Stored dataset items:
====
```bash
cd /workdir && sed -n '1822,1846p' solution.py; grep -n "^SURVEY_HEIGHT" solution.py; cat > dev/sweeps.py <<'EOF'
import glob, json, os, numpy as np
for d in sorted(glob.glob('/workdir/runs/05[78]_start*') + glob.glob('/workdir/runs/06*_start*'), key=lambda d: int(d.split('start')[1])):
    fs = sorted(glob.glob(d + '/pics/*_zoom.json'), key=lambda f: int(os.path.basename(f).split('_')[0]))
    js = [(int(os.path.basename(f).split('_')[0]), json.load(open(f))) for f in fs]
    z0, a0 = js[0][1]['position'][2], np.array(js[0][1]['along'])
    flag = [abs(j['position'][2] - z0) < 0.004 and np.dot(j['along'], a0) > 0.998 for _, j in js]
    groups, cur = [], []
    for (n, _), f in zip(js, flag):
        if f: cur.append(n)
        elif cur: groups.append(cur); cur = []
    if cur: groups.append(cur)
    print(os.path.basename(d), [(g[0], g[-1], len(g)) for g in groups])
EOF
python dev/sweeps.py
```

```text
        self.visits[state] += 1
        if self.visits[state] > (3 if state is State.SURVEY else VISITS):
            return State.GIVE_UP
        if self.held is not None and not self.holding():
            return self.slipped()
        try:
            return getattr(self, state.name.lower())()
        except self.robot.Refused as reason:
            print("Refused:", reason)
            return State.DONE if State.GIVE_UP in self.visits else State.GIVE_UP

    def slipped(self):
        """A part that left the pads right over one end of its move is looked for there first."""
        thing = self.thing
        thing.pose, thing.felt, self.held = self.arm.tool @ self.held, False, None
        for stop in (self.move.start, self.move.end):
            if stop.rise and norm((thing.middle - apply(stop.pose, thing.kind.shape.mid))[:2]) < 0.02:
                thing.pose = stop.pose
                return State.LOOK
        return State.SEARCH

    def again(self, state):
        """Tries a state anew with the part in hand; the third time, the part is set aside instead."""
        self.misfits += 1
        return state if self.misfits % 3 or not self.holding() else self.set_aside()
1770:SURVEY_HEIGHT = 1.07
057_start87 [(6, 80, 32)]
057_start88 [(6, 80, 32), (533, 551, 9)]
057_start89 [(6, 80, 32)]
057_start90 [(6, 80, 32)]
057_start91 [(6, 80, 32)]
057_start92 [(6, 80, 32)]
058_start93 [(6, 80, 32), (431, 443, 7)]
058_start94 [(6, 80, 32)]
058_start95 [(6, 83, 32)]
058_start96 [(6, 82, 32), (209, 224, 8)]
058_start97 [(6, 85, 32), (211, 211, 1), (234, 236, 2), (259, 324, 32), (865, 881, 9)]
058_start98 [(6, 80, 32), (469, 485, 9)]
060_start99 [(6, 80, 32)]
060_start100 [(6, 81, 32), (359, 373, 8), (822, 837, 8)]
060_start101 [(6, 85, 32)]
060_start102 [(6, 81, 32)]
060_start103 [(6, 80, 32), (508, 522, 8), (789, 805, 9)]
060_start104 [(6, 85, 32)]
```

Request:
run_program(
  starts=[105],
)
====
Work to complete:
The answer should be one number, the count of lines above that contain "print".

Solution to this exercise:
2